[...]
I think you missed the mocking tone of these
quotes.
No, no, that exactly I meant. That these quotes can be absolutely
*correct* (without any humor) and at the same time -- not (if we will
talk about exactly JS abstraction). But users of libraries (as the
same you -- a user of ECMAScript programming language -- which is a
very high abstraction in contrast with e.g. C or Assembler) have all
rights do not even *think* about some previous abstraction levels.
Only if they interested in them, that's another question.
So the main point of this question is in the *point of view* on all
these talks, discussions, defenses of something and so on. You think
that in the past some Assembler programmers didn't talk something like
"WTF is C? That's slow crap? Don't use it "C Monkeys", use old good
Assembler". But this meaning hardly can be named as advanced
professional. What the most funny, Assembler itself is already a very
high abstraction (before it there are HEX- and BIN- codes programming
(which are also very high abstractions, because human can understand
it), and before that -- programming with cords).
What benefits will some have if he know some previous abstraction
level?

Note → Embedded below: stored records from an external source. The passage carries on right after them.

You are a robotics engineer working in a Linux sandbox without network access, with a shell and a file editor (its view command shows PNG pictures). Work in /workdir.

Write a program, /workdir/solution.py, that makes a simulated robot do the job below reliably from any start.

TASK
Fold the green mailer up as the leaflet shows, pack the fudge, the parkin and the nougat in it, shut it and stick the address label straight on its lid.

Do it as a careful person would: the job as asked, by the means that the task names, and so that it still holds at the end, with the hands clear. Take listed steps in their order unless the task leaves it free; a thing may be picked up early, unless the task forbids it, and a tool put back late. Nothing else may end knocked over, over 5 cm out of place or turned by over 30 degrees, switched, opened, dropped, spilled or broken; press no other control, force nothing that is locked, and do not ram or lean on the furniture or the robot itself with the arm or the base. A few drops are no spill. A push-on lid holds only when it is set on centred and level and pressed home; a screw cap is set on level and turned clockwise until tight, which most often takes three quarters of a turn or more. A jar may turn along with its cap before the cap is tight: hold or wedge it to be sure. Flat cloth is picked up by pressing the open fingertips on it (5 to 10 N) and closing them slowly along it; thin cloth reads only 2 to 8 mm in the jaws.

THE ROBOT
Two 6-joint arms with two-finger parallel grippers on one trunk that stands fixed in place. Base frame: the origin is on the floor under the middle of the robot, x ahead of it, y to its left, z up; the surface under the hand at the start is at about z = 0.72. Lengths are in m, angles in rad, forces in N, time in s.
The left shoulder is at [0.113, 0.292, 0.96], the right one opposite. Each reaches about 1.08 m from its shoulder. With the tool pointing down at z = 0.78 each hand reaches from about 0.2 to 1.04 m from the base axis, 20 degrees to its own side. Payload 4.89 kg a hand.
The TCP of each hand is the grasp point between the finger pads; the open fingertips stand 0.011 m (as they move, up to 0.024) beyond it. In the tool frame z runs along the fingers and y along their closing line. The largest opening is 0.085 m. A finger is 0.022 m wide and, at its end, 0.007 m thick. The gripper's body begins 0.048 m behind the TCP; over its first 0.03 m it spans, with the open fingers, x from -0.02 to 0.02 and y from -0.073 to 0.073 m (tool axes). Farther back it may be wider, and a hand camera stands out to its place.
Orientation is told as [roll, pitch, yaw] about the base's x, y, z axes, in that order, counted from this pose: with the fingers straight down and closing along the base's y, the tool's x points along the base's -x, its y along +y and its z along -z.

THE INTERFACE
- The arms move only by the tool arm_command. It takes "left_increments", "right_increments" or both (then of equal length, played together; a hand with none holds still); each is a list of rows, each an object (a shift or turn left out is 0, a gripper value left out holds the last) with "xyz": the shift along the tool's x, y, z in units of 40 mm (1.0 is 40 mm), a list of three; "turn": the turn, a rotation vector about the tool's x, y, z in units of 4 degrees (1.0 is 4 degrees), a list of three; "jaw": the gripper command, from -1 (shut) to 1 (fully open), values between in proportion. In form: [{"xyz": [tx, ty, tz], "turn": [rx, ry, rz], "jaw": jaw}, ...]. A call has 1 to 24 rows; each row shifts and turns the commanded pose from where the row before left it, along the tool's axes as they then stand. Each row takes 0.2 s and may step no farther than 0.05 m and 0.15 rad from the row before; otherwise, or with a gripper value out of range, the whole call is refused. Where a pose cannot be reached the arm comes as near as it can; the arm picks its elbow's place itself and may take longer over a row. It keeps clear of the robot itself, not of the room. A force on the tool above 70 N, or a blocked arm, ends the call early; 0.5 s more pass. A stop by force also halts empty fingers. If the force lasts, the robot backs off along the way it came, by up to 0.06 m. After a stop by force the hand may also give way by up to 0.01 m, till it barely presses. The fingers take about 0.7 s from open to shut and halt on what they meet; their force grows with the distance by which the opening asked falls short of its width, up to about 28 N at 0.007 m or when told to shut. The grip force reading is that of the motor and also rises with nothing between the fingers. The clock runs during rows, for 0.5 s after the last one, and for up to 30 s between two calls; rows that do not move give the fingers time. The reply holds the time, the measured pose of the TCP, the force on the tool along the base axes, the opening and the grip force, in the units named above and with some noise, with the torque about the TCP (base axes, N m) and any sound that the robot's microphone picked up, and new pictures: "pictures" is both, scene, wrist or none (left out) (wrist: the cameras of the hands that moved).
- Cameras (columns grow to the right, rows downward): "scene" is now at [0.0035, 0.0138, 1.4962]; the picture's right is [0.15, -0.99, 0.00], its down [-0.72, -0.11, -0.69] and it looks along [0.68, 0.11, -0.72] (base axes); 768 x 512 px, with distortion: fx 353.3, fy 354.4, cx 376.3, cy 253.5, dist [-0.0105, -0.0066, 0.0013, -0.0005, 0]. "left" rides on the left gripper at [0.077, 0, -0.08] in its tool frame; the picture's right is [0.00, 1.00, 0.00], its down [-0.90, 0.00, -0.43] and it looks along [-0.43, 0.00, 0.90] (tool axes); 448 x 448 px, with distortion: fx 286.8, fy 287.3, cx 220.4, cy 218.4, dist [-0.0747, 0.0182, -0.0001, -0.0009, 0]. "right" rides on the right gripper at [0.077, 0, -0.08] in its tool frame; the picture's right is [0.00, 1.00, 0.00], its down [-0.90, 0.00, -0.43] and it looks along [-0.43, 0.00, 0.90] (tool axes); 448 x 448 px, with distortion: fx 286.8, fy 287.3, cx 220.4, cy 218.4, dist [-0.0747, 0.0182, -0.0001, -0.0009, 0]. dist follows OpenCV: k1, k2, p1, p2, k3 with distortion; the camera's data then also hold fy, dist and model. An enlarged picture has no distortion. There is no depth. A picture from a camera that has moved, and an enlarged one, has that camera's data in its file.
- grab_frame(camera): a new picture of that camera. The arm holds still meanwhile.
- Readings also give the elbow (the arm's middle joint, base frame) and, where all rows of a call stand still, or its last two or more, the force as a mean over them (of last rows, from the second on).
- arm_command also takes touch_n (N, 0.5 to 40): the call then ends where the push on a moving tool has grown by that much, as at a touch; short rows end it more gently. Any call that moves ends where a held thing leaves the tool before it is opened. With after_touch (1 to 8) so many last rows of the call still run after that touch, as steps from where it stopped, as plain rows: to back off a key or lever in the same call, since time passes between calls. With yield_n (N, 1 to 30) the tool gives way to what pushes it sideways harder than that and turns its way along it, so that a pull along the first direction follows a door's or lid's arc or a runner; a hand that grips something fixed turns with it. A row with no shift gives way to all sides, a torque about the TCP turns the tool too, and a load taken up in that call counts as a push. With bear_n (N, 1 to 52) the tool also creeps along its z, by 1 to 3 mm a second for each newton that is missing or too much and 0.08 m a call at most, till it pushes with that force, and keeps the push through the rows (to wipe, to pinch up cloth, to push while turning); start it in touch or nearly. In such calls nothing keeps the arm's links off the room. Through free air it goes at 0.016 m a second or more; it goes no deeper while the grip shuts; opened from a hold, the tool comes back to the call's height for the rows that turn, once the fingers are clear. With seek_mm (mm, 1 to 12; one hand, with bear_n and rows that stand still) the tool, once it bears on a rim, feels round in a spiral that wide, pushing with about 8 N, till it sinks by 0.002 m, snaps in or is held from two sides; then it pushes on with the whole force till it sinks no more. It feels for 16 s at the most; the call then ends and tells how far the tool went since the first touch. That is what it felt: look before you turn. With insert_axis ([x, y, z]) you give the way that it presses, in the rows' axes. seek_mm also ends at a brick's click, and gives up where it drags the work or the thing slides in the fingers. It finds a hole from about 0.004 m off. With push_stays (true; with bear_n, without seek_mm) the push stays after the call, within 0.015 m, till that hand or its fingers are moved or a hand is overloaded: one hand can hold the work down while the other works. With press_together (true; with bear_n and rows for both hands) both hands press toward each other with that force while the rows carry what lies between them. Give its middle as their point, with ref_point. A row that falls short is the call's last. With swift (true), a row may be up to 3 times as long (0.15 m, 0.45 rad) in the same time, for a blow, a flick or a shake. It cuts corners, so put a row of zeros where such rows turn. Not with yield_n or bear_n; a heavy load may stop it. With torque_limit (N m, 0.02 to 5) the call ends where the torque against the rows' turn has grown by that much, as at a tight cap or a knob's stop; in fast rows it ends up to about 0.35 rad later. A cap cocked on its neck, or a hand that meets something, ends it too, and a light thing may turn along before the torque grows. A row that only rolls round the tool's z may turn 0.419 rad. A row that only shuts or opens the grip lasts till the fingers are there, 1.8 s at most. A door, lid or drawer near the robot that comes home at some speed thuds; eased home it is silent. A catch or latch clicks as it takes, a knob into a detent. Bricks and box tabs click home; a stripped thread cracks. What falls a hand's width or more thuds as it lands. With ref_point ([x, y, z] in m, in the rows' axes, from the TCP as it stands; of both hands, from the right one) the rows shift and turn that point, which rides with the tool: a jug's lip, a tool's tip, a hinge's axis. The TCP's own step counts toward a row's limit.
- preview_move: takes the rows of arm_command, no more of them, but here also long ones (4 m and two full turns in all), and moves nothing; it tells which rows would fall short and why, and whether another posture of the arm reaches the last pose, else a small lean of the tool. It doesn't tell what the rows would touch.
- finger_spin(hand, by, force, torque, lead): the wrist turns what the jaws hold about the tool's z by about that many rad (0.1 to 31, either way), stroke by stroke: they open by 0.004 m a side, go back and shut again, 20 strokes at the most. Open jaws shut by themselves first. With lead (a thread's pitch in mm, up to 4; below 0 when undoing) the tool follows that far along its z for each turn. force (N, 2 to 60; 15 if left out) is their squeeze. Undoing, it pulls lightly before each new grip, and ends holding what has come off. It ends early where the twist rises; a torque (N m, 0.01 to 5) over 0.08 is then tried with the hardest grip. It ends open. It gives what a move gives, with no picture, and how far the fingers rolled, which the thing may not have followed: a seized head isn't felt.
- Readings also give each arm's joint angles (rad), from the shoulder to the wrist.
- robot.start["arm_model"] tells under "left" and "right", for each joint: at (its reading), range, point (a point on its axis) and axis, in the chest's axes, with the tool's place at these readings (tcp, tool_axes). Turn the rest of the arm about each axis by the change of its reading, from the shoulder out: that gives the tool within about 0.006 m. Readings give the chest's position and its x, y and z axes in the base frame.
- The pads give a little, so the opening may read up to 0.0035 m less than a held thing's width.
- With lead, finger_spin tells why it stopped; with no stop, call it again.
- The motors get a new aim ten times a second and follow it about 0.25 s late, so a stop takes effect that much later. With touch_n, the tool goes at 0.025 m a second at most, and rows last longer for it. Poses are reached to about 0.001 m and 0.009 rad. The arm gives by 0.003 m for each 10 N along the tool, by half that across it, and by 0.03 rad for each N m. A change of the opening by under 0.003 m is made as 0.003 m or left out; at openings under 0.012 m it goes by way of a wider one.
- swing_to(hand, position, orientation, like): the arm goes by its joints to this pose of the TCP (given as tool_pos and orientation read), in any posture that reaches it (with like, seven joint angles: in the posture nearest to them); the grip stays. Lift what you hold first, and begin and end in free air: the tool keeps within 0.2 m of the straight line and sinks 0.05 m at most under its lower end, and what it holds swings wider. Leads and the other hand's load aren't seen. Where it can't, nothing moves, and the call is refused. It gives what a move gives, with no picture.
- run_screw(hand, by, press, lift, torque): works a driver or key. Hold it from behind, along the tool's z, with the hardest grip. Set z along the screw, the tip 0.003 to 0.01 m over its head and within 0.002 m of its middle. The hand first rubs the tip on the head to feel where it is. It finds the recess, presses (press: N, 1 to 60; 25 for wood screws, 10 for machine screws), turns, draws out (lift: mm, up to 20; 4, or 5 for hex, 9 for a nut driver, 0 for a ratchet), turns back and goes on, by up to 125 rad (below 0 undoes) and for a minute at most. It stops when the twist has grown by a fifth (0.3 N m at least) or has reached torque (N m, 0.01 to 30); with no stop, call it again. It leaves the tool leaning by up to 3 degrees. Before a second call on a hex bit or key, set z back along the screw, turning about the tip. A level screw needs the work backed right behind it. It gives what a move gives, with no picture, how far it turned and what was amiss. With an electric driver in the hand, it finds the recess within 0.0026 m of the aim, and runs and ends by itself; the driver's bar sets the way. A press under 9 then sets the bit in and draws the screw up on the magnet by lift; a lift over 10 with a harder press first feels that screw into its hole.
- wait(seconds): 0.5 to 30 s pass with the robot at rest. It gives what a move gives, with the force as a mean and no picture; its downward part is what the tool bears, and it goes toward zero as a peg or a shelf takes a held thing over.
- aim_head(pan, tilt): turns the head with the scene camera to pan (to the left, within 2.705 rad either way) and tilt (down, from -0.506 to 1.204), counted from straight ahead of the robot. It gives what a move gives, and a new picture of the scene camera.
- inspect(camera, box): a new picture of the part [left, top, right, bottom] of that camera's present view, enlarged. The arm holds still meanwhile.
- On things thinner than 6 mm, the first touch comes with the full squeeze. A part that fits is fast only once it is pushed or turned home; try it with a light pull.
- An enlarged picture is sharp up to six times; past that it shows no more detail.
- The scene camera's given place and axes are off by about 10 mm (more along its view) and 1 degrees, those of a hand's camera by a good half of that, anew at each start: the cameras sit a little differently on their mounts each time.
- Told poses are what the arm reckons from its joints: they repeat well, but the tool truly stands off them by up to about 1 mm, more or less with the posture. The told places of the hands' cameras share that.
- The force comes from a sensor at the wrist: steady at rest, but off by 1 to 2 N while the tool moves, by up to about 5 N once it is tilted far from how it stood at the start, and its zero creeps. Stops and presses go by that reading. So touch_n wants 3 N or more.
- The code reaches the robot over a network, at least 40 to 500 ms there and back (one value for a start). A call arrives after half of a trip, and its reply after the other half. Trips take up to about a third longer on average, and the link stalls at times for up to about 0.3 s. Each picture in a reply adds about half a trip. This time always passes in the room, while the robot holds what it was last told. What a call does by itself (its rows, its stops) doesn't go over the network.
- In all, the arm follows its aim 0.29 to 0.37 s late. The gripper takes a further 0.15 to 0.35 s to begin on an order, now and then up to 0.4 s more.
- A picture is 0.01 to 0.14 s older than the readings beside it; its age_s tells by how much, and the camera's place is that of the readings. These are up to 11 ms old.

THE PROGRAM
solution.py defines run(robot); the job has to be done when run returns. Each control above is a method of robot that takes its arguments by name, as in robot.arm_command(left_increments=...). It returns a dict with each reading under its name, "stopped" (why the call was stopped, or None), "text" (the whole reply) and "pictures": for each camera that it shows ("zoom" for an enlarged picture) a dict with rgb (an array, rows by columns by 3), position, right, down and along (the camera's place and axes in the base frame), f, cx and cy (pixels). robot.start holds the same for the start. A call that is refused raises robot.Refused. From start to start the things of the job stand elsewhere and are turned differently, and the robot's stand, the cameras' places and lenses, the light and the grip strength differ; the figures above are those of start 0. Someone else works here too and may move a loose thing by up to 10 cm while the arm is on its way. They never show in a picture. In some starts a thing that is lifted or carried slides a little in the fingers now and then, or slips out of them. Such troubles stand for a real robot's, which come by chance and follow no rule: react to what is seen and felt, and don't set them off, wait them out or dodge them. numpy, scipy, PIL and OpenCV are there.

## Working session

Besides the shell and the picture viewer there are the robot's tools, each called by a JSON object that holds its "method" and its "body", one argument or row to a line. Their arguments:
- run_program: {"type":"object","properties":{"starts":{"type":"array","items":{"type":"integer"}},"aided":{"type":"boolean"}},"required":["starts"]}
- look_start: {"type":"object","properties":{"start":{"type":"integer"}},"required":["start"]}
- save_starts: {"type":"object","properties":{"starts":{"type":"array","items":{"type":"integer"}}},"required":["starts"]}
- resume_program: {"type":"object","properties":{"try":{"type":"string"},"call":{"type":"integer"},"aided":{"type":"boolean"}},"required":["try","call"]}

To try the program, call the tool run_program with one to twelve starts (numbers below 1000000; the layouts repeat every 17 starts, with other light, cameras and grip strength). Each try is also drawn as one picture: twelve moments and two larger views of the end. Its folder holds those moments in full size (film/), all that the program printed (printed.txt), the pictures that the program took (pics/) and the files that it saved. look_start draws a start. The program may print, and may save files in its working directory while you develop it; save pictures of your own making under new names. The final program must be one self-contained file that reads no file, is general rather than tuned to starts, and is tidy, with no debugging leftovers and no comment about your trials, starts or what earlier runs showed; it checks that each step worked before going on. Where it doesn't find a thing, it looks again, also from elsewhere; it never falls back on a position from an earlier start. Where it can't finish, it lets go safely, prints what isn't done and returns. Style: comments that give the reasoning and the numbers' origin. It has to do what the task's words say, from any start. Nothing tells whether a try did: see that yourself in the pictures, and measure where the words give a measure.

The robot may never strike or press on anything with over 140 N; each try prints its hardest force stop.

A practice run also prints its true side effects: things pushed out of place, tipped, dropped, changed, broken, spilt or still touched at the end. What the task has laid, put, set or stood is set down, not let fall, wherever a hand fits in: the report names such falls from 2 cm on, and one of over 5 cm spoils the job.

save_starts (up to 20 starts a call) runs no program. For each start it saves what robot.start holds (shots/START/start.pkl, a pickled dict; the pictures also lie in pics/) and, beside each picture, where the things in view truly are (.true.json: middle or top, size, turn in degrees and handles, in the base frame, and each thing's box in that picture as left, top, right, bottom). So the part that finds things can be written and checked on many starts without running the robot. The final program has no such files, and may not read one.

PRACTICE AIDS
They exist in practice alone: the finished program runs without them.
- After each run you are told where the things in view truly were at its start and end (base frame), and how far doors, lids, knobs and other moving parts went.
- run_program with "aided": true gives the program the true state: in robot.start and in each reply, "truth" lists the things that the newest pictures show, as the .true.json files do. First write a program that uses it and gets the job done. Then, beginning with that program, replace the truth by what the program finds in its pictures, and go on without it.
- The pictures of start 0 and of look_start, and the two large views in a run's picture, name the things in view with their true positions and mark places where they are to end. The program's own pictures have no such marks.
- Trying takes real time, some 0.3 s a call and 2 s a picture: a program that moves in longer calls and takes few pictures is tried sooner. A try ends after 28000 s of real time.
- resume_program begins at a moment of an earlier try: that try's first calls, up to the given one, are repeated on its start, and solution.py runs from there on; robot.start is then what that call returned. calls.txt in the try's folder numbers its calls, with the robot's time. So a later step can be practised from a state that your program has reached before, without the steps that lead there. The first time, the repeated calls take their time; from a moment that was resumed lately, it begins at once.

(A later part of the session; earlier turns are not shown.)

Of course benefits are obvious. You can more powerfully use the
system, implement additional stuff (e.g. my C++ colleague which wrote
some additional modules for SpiderMonkey on C in my previous project
-- so we have some augmented SpiderMonkey engine), to repair if
something will go wrong on "low" abstraction level and so on.
But that doesn't mean that user of some concrete abstraction layer
should know all the stuff of previous level. Otherwise, the fair
question will be about all other previous abstraction levels (do you
program every day on HEX-codes? I mean not to pass the exams in the
University, but -- every day and spread it as the only one correct way
and all others -- are "monkeys"? I guess not).
So we use some our level of abstraction + - some previous and (of
course) should know about all future levels. When we see that line of
code:
alert(1);
we don't even think about all needed layers of abstraction to build
this fancy modal window (but think how many of the them are used), for
us it is simply and abstract -- "show us a message" (the analogue with
the `print` on Assembler from the previous message) and we can
concentrate on more art tasks.
That exactly with users of some libraries which provide additional
abstraction level. You know deeply JavaScript itself? -- that's
brilliant, then you can understand and use for full force that new
abstraction layer (or again -- to repair something on low level). You
know deeply C? -- No? -- then you can't repair some buggy
implementation. But other will and tell you how ugly is JS written
itself on low level. And so on, and so forth.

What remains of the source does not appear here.